Reputation: 13
I have a litte problem with the following, simple read function:
printf("File to be opened: ");
scanf("%s", input);
if ((fp = fopen(input, "r")) == NULL) {
printf("ERROR: can't open %s!", input);
}
else {
if (read_pgm_hdr(fp, &w, &h) != -1) {
printf("*** SUCCESS --%s-- opened ***\n", input);
printf("*** PGM file recognized, reading data into image struct ***\n");
for (i = 0; i < w * h; i++) {
img_data[i] = getc(fp);
}
}
In the loop, the img_data array is filled with 8bit-grayscale values of an image in .pgm. With w = 300 and h = 300, the array has the right size. In most cases, it works fine. But sometimes in the middle of an image, getc() starts filling my array with 255.

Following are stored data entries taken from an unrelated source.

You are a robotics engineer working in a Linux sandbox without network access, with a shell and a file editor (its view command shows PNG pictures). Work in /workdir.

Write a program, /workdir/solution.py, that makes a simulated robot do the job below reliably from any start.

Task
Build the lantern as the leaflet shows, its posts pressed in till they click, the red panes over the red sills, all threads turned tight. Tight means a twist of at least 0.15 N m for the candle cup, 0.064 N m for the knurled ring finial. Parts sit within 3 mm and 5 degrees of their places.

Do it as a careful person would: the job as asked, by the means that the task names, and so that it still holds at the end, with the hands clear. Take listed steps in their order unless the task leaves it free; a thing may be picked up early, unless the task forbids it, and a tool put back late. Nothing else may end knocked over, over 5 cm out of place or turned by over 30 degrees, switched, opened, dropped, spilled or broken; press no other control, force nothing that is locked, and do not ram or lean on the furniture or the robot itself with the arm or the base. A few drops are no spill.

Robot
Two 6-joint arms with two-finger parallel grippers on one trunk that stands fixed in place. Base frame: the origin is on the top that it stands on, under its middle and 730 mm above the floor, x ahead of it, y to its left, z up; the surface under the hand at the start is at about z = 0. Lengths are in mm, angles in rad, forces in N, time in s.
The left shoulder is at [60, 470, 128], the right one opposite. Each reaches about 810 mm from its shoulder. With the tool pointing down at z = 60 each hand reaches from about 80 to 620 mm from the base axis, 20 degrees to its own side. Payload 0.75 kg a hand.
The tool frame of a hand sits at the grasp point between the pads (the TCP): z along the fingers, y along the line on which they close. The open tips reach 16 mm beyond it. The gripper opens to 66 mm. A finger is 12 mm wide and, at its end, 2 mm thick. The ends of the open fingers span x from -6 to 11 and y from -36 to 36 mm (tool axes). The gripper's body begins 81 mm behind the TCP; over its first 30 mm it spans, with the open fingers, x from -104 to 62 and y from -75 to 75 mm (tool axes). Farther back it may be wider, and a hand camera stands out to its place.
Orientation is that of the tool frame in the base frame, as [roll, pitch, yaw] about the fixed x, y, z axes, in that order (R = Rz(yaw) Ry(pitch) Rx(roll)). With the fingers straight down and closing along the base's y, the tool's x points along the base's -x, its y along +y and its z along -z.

I found out that this happens, when the grayscale value is 19. It doesn't matter, where this value occurs. If the 3rd pixel is 19, the 3rd value and every following are 255. If the 127th pixel is 19, the 127th value and every following are 255.
I really have no idea, why this is happening. I hope anyone can help.
UPDATE: Ok, thank you. The combination of opening in binary mode and using fread instead of getc solved the Problem :)
Saku
Upvotes: 1
Views: 425
Reputation: 149115
I could not reproduce under Unix, but could easily reproduce under Windows. The problem is the character Ctrl-Z (code 0x1A) which under windows represents an End Of File for text files.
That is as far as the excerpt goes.